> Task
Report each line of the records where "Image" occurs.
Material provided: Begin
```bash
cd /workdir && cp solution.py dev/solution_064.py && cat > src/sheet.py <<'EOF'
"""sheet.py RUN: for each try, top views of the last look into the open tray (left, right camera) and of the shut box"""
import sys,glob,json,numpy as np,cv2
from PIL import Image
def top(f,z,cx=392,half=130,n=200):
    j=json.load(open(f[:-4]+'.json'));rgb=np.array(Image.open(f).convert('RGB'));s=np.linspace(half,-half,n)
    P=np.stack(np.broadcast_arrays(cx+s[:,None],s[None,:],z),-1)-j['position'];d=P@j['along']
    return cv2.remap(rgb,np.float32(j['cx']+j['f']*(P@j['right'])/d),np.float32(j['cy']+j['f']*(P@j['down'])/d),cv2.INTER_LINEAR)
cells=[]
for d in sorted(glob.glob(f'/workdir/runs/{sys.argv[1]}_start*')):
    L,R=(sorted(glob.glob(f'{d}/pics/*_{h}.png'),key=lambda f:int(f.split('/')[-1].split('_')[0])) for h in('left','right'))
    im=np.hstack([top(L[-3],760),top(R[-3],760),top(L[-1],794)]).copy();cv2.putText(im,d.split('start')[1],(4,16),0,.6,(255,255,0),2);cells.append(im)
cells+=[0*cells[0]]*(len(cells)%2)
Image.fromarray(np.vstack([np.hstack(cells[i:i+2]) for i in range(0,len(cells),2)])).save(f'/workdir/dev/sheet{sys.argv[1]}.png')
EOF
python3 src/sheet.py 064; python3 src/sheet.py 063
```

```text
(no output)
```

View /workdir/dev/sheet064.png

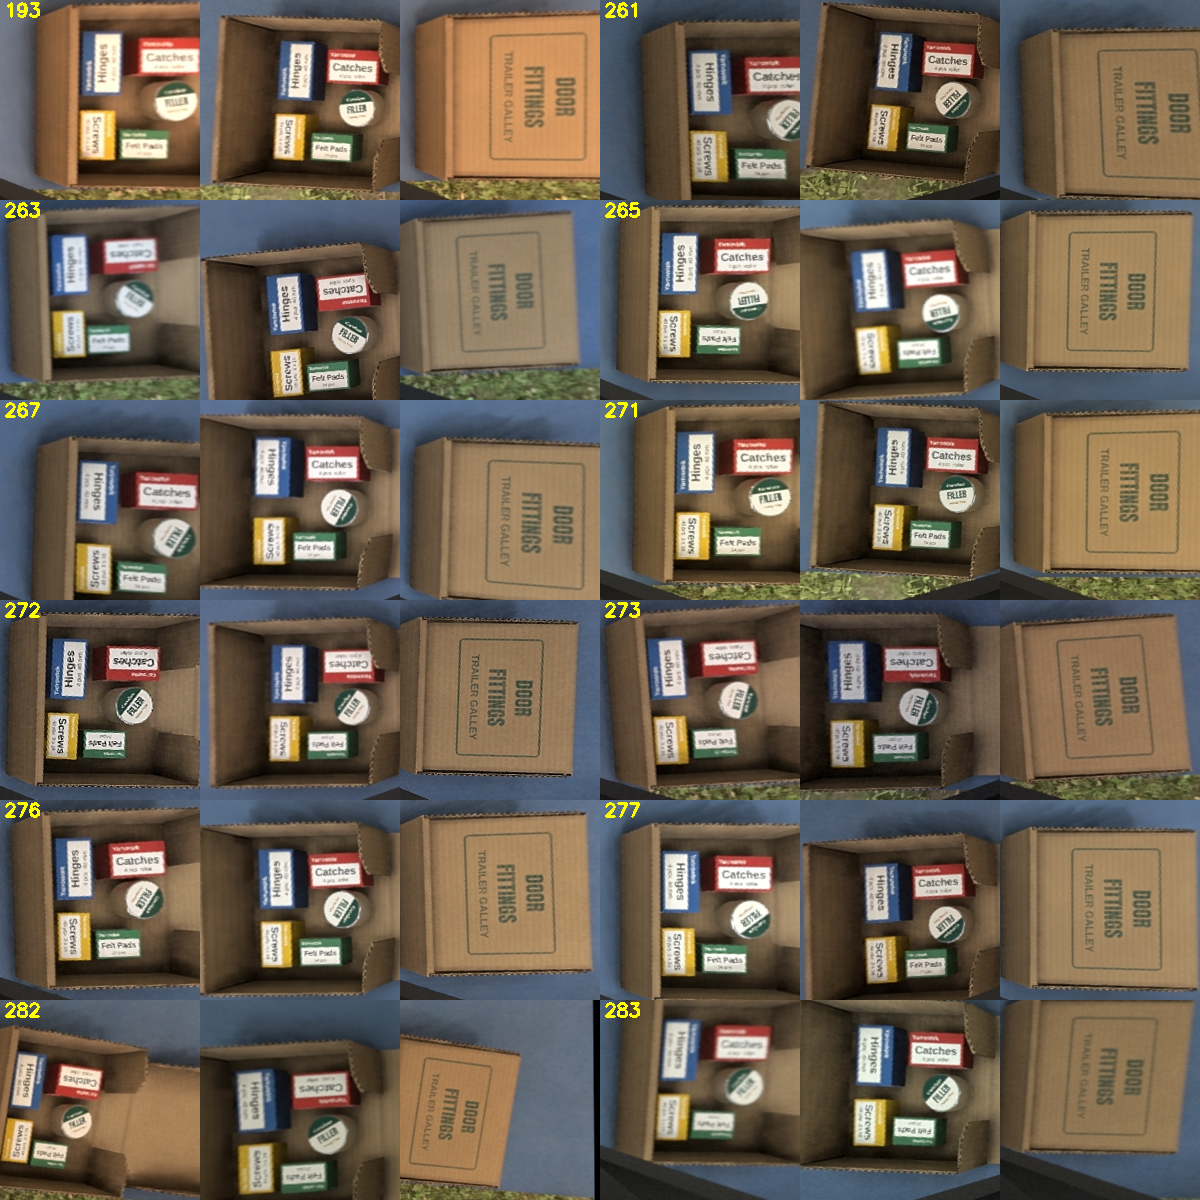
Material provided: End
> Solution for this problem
from PIL import Image
    j=json.load(open(f[:-4]+'.json'));rgb=np.array(Image.open(f).convert('RGB'));s=np.linspace(half,-half,n)
Image.fromarray(np.vstack([np.hstack(cells[i:i+2]) for i in range(0,len(cells),2)])).save(f'/workdir/dev/sheet{sys.argv[1]}.png')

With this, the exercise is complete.